As Supreme Court followers will already know, the Court issued decisions in several cases today, including an employment discrimination case, a case about the reach of the Necessary and Proper Clause (take note, my old students!), and, of course, a case dealing with affirmative action in public universities.
There isn’t much involving law and religion in any of these cases. But not nothing either. I am still digesting Fisher v. University of Texas, but the upshot seems to be a clarification of sorts by the Court that, in applying a strict scrutiny standard in this context, while deference is due to a university’s belief in the importance of “the educational benefits flowing from student body diversity,” deference is not due to the manner in which the university attempts to achieve the asserted interest in diversity (where narrow tailoring of the means to the end is necessary). Good faith efforts by the university to achieve narrow tailoring are not sufficient to satisfy the narrow tailoring element of strict scrutiny. Justice Kennedy, writing for the Court, offered this: “Strict scrutiny must not be ‘strict in theory but fatal in fact.’….But the opposite is also true. Strict scrutiny must not be strict in theory but feeble in fact.” The case was vacated and remanded to the Fifth Circuit for reconsideration in light of the Court’s clarification of the applicable standard.
In a sizable and strongly worded concurrence, Justice Thomas agreed that the Fifth Circuit did not apply strict scrutiny but also argued that the Court should have overruled Grutter v. Bollinger, where the Court offered its fullest statement about educational diversity. Justice Thomas’s concurrence is framed in large part as a series of comparisons between arguments made by segregationists and arguments made by proponents of what he calls “race discrimination” in admissions, among which is the following:
Slaveholders argued that slavery was a “positive good” that civilized blacks and elevated them in every dimension of life. See, e.g., Calhoun, Speech in the U. S. Senate, 1837, in P. Finkelman, Defending Slavery 54, 58–59 (2003) (“Never before has the black race of Central Africa, from the dawn of history to the present day, attained a condition so civilized and so improved, not only physically, but morally and intellectually. . . . [T]he relation now existing in the slaveholding States between the two [races], is, instead of an evil, a good—a positive good”); Harper, Memoir on Slavery, in The Ideology of Slavery 78, 115–116 (D. Faust ed. 1981) (“Slavery, as it is said in an eloquent article published in a Southern periodical work . . . ‘has done more to elevate a degraded race in the scale of humanity; to tame the savage; to civilize the barbarous; to soften the ferocious; to enlighten the ignorant, and to spread the blessings of [C]hristianity among the heathen, than all the missionaries that philanthropy and religion have ever sent forth’”); Hammond, The Mudsill Speech, 1858, in Defending Slavery, supra, at 80, 87 (“They are elevated from the condition in which God first created them, by being made our slaves”) . . . .

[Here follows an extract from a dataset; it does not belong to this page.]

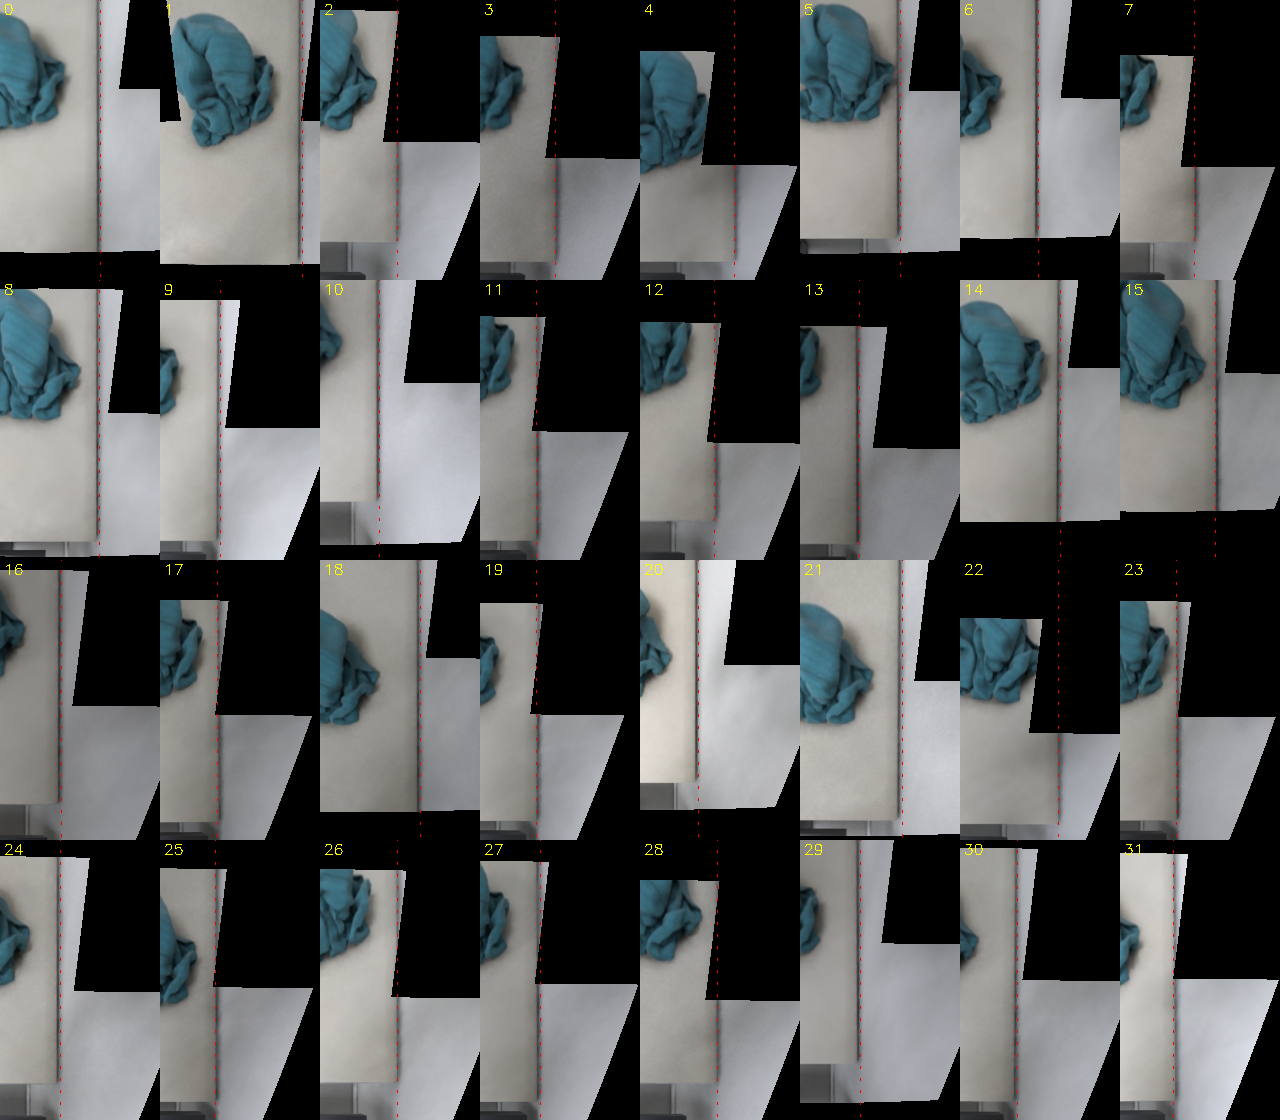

Following in these inauspicious footsteps, the University would have us believe that its discrimination is likewise benign. I think the lesson of history is clear enough: Racial discrimination is never benign. “‘[B]enign’ carries with it no independent meaning, but reflects only acceptance of the current generation’s conclusion that a politically acceptable burden, imposed on particular citizens on the basis of race, is reasonable.” See Metro Broadcasting, 497 U. S., at 610 (O’Connor, J., dissenting). It is for this reason that the Court has repeatedly held that strict scrutiny applies to all racial classifications, regardless of whether the government has benevolent motives. See, e.g., Johnson, 543 U. S., at 505 (“We have insisted on strict scrutiny in every context, even for so-called ‘benign’ racial classifications”); Adarand, 515 U. S., at 227 (“[A]ll racial classifications, imposed by whatever federal, state,or local governmental actor, must be analyzed by a reviewing court under strict scrutiny”); J. A. Croson, 488 U. S., at 500 (“Racial classifications are suspect, and that means that simple legislative assurances of good intention cannot suffice”). The University’s professed good intentions cannot excuse its outright racial discrimination any more than such intentions justified the now denounced arguments of slaveholders and segregationists.